Tang Yu caminaba cabizbajo, siguiendo al Senior de la gorra, sin decir una palabra.
La verdad es que no sabía qué decir; mejor dicho, era mejor no decir nada.
De reojo, observaba su espalda recta y erguida, y le parecía que todo su cuerpo irradiaba un aura de rechazo hacia él…
La distancia entre ellos se fue alargando poco a poco. Cuando Tang Yu reaccionó, ya había más de diez metros de separación.
Tang Yu: —…
Solo un descuido, ¿y ya estaba tan lejos?
Pensó eso, pero tuvo que apresurarse a trotar para alcanzarlo.
Mantuvieron un silencio incómodo durante todo el trayecto hasta llegar al destino.
El Senior de la gorra lo dejó allí y se fue sin decir ni una palabra.
Tang Yu: —…
¿Moriría por decir algo? Al menos que le dijera qué tenía que hacer allí.
Se quedó mirando la puerta un buen rato, y finalmente, resignado, llamó. Seguro que tenía que ver con el pase de admisión directa.
Debía ser el único en toda la galaxia que había renunciado a un pase y luego se había presentado al examen.
—Adelante—. Una voz autoritaria, que se sentía incluso al otro lado de la puerta.
Tang Yu abrió suavemente. Dentro había un hombre de rostro severo. Debía ser el decano o algo así, pensó Tang Yu.
—Buenos días, profesor —saludó con educación. Llamarlo “profesor” nunca fallaba, fuera quien fuera.
El hombre levantó la vista: —Hola, soy el vicerrector de la academia. ¿Tú eres Tang Yu?
Tang Yu asintió. Era obvio, ¿no? Solo a él lo habían traído allí.
—Te he llamado por el tema de tu alojamiento —dijo el vicerrector con seriedad. —Como en su momento tuviste un cupón de admisión directa, aunque se lo cediste a tu hermano, y luego te presentaste al examen, me alegra mucho tu decisión. Por eso, he decidido darte el mismo trato que a los que tienen cupón.
Tang Yu sintió un mal presentimiento.
Preguntó con voz débil: —¿Y qué trato es ese?

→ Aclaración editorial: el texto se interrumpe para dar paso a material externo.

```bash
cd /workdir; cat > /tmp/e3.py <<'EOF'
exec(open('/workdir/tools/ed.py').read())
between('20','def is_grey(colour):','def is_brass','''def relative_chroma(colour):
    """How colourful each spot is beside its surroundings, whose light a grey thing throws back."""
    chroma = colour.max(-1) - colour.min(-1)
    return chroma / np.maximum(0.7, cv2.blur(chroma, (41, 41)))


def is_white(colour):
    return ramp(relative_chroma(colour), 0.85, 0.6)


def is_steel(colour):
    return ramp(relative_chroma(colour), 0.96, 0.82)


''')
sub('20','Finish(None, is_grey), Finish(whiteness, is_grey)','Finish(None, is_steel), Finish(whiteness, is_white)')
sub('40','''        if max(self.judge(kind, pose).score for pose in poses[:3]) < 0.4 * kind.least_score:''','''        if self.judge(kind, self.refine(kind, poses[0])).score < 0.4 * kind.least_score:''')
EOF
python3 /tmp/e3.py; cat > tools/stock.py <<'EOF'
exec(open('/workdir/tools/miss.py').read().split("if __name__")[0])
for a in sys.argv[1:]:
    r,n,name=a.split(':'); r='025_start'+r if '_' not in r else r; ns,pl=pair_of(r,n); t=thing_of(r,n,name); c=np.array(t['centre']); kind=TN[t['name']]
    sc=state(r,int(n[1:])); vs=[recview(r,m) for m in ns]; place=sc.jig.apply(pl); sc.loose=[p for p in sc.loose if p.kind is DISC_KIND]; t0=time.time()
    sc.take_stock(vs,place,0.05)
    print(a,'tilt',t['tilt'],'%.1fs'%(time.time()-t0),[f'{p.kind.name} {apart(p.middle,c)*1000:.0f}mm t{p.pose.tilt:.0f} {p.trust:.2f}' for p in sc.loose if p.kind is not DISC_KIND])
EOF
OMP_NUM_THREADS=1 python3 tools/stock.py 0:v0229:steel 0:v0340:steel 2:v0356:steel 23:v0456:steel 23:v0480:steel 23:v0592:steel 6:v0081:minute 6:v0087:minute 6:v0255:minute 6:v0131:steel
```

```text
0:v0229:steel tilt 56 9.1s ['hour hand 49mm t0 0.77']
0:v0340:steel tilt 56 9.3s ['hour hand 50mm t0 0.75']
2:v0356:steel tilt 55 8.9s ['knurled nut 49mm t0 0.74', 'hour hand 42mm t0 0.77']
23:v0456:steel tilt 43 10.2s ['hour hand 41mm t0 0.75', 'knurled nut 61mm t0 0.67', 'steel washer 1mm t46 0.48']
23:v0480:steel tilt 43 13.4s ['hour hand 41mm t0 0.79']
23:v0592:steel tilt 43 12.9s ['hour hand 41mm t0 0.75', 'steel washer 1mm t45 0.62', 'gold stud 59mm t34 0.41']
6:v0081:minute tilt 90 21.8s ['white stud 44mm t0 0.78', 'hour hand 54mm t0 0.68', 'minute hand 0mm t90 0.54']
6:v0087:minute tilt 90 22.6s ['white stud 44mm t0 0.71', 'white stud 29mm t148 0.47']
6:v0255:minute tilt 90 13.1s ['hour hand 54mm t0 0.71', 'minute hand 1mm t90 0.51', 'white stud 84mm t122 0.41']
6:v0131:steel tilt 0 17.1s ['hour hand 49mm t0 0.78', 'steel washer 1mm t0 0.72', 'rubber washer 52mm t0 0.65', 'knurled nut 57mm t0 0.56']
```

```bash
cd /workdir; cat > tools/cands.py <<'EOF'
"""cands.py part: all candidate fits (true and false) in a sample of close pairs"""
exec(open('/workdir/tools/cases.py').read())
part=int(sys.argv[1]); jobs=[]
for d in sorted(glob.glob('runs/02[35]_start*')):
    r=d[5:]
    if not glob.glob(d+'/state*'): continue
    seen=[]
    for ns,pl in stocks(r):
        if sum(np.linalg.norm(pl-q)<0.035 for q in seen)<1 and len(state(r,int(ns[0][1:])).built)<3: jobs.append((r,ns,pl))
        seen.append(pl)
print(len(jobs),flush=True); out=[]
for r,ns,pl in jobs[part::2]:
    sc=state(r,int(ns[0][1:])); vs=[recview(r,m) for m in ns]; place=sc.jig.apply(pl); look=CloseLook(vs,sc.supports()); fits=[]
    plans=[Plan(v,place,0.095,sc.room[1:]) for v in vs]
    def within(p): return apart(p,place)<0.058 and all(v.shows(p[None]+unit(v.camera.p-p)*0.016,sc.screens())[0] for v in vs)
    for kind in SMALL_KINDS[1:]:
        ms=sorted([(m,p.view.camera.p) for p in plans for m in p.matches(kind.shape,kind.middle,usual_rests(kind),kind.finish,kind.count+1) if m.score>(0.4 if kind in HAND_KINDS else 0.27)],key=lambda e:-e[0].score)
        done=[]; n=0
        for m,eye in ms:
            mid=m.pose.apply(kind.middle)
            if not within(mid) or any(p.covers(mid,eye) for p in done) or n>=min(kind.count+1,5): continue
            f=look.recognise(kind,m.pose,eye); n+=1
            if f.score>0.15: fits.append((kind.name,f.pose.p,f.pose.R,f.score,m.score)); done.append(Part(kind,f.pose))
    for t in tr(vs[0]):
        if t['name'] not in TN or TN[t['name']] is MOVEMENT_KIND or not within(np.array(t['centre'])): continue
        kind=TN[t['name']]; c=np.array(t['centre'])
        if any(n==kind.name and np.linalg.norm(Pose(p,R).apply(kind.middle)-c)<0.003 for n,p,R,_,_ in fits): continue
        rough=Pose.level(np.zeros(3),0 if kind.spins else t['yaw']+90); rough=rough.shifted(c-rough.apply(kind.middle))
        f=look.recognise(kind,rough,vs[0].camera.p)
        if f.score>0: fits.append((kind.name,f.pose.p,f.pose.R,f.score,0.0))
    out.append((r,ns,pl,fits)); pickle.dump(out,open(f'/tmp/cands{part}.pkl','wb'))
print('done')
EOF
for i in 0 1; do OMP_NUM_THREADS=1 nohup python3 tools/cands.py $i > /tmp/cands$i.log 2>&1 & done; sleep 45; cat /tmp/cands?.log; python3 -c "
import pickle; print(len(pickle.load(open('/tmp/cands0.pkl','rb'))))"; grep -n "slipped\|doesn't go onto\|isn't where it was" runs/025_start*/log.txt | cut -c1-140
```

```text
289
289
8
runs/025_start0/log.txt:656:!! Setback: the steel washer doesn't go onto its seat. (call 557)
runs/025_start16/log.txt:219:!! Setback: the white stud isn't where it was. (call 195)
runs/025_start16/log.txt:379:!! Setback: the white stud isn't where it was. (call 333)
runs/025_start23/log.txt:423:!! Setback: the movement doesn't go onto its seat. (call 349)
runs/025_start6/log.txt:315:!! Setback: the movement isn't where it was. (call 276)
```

—El alojamiento. Los estudiantes normales tienen condiciones más modestas. Ya sabes, los pases son para hijos de familias político-militares que han contribuido a la Alianza. Por eso reciben un trato especial: aunque no podamos ayudarles académicamente, al menos les damos ciertas comodidades.
—Tu pase era para el año que viene, y las habitaciones ya estaban asignadas. Pero has entrado este año, y la habitación que te correspondía el año que viene ahora la ocupa otro estudiante, también con pase, como tú.
—La verdad es que no me importa no tener esas habitaciones… —Tang Yu interrumpió, intuyendo que si el vicerrector seguía hablando, le iría muy mal. Solo quería pasar desapercibido, de verdad no necesitaba trato especial.
Pero la realidad era tozuda.
Al oír sus palabras, el vicerrector se sintió aún más convencido de que había tomado la decisión correcta. ¡Qué niño tan bueno!
—Hijo, siento mucho lo que te ha pasado. Y sé muy bien por qué renunciaste al pase—. El vicerrector hablaba con un tono cariñoso, muy distinto a su rostro severo. —Pero no te sientas mal. Justo en la suite de Bai Jin hay una habitación libre. Puedes vivir con él.
¡No me siento mal! ¡De verdad que no! ¡Por favor, no lo hagas! —gritaba Tang Yu por dentro. Pero era el vicerrector, el que mandaba en la academia; no podía protestar…
Y, ¿quién era Bai Jin?
Por lo que decía, debía ser un compañero mayor, ¿verdad?
Como si adivinara su duda, el vicerrector le aclaró lentamente: —Bai Jin es el estudiante que te ha traído hasta aquí. Espero que se lleven bien. Ah, y no puedes abandonar la academia, a menos que te expulsen. Ya has rechazado una vez, espero que puedas seguir adelante.
Las últimas palabras las dijo con un tono significativo, pero Tang Yu no las oyó. Solo se quedó con una idea en la cabeza:
“Bai Jin es el estudiante que te ha traído hasta aquí…”
El Senior de la gorra…
Tang Yu tembló. ¿Podría pedir una habitación peor? Dormir en el suelo le daba igual, pero ese mayor claramente lo despreciaba.